La esperada encíclica social de Benedicto XVI provoca en el lector no completamente obturado por el pienso ideológico una gratificante impresión de árbol frondoso donde las muchas ramas se alimentan de una misma savia originaria. Justamente la impresión contraria que nos suscitan tantos diagnósticos contemporáneos, que nos abruman con su follaje desarraigado; y ya se sabe que donde faltan las raíces todo verdor acaba amustiándose. Benedicto XVI empieza rebelándose contra la caridad degenerada en «mero sentimentalismo», un envoltorio vacío que se rellena arbitrariamente de emociones y opiniones contingentes; y contra esa caridad encerrada en la cárcel de la emotividad postula una caridad que esté al servicio de la «promoción integral del hombre». Promoción que no será posible mientras al hombre no se le restituya su verdadera naturaleza, mientras no se le permita su pleno desarrollo, que frente a lo que preconizan las concepciones materialistas y mecanicistas en boga incluye su desarrollo espiritual, el conocimiento profundo del alma que dialoga consigo misma y con su Creador. Porque sólo de ese diálogo puede nacer una fraternidad verdadera, que no es otra sino la que se reconoce en una paternidad común.

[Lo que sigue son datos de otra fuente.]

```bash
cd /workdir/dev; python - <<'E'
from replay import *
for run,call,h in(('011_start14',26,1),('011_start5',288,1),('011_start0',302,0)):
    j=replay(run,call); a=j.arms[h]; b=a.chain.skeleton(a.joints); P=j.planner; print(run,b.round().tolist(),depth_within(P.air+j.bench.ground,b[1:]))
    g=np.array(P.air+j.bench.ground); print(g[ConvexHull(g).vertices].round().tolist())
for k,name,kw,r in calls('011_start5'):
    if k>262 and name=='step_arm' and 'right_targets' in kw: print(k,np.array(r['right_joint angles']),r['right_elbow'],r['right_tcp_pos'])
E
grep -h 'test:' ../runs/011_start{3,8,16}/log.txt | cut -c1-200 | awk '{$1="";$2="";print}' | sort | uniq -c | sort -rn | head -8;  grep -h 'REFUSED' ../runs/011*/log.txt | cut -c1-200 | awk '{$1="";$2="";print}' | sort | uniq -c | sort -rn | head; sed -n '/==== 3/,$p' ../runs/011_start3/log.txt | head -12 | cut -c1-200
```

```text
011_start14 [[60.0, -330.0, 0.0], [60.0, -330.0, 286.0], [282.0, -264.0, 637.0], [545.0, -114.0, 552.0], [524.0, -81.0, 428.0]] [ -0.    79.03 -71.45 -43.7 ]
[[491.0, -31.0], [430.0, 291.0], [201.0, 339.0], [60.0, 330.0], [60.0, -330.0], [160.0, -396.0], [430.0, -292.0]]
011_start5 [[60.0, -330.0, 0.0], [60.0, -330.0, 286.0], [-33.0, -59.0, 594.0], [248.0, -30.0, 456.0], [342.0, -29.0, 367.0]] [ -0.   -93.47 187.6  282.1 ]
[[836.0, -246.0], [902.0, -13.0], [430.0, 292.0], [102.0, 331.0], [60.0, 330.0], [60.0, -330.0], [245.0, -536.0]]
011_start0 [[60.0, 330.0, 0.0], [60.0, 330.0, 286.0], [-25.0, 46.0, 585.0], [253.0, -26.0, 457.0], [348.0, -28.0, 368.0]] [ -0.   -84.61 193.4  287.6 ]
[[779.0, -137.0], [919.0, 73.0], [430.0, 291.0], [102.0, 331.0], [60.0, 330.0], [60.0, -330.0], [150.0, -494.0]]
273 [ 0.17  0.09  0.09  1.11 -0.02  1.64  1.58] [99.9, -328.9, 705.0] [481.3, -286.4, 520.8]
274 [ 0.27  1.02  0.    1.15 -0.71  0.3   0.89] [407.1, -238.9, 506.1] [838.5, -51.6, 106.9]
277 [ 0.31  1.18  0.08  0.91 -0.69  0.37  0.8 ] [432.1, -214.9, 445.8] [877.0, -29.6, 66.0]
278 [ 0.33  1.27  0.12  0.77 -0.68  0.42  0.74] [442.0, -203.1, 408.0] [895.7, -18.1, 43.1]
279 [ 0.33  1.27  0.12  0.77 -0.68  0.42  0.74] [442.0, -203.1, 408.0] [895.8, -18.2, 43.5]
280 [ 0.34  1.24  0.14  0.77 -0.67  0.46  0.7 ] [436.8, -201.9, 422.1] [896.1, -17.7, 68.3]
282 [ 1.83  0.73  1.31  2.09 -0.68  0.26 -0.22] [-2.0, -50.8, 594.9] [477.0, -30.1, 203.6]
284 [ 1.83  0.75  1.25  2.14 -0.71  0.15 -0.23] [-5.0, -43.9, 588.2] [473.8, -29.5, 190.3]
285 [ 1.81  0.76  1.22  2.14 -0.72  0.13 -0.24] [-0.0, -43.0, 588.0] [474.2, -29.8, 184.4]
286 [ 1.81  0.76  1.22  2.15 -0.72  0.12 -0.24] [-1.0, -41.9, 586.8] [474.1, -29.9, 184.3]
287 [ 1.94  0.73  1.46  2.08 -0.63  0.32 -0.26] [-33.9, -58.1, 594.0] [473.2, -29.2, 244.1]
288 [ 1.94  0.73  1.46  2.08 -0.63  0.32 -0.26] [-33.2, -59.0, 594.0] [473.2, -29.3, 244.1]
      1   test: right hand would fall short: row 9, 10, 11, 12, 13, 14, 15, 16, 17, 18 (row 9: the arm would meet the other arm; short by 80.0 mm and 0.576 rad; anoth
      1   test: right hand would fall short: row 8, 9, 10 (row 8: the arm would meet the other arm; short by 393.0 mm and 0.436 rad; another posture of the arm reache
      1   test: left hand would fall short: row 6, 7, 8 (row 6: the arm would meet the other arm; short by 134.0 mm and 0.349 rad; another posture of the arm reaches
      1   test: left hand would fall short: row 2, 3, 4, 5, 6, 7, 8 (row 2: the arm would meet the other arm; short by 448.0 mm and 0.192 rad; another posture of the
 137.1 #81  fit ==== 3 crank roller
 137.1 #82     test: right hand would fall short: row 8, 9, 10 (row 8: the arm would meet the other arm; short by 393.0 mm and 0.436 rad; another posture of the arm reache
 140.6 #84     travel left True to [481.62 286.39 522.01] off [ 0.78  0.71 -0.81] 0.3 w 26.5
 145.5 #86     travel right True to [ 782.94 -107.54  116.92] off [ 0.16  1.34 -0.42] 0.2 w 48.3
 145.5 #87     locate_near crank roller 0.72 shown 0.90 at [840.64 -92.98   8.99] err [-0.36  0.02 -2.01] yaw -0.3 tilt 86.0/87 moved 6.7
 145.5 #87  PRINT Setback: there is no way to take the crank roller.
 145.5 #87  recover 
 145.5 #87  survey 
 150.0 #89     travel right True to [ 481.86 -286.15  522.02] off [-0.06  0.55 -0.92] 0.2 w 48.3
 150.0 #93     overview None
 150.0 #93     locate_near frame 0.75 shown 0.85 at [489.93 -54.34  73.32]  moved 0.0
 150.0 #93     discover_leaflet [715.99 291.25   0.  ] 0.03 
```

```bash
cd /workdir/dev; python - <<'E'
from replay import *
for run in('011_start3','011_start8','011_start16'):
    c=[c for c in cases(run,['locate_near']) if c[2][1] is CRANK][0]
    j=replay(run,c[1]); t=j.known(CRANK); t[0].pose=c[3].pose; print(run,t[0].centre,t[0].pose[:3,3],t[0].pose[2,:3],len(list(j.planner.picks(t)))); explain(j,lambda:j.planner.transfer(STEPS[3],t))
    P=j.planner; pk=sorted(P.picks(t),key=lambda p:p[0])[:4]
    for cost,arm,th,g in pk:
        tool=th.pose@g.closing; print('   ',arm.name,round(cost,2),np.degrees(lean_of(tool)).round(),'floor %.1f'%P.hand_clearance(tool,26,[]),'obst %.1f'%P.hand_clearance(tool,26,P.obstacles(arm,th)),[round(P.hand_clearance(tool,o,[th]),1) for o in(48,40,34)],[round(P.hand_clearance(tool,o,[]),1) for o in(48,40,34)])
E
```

Benedicto XVI se acoge en Caritas in Veritate -como no podía ser de otro modo en alguien tan preocupado por profundizar en la «continuidad de vida» de la Iglesia, combatiendo esos sofismas que hablan de una Iglesia «preconciliar» y otra «postconciliar»- al patrimonio doctrinal transmitido por los Apóstoles a los Padres de la Iglesia, elaborado por sus grandes Doctores, testimoniado por sus mártires y puesto al día -en «fidelidad dinámica»- por los Papas. La tercera encíclica de Benedicto XVI se configura, pues, como un gran homenaje a esa Tradición, y muy especialmente a la Populorum progressio de Pablo VI. Benedicto XVI vuelve aquí a alertarnos contra el peligro de las ideologías, que simplifican de manera artificiosa la realidad, creando «graves antinomias» en el pensamiento, tergiversaciones que nos envilecen y alienan, fragmentando nuestra capacidad de discernimiento moral. Cuando se detiene a señalar las contradicciones de esa moral fragmentada por la influencia perniciosa de las ideologías, la encíclica alcanza algunos de sus pasajes más memorables.
Ocurre así, por ejemplo, cuando se reflexiona sobre el respeto que debemos a la naturaleza. La ideología en boga ha hecho del ecologismo uno de sus grandes estandartes; pero, a la vez que promueve la salvaguarda de la ecología ambiental, la ideología nos hace extraviar el concepto de ecología humana, aceptando el crimen del aborto. ¿Cómo se puede amar la naturaleza si se pierde la sensibilidad personal y social para acoger una nueva vida? Sólo cuando en la naturaleza se contempla el prodigioso resultado de la intervención creadora de Dios se cura esa antinomia infligida por la ideología. Sólo entonces vemos en el pájaro, en el agua o en la flor a esos hermanos de los que nos hablaba san Francisco, dones admirables de un Creador que nos exigen un cuidado amoroso, nunca instrumental o arbitrario. El hombre cobra entonces conciencia de su responsabilidad ante la naturaleza; y, como depositario de esa responsabilidad, cobra también conciencia de su lugar en la Creación. Y entonces la alianza entre medio ambiente y ser humano es plena; y una ideología que preconiza el respeto a la naturaleza a la vez que pierde el respeto a la naturaleza del hombre mismo se torna degradante. Porque, de repente, «el libro de la naturaleza se torna uno e indivisible»; y los deberes que tenemos con el medio ambiente son el corolario natural de los deberes que tenemos para con la persona considera en sí misma y en su relación con los otros. Esta es la «promoción integral del hombre» que las ideologías no se bastan a abarcar.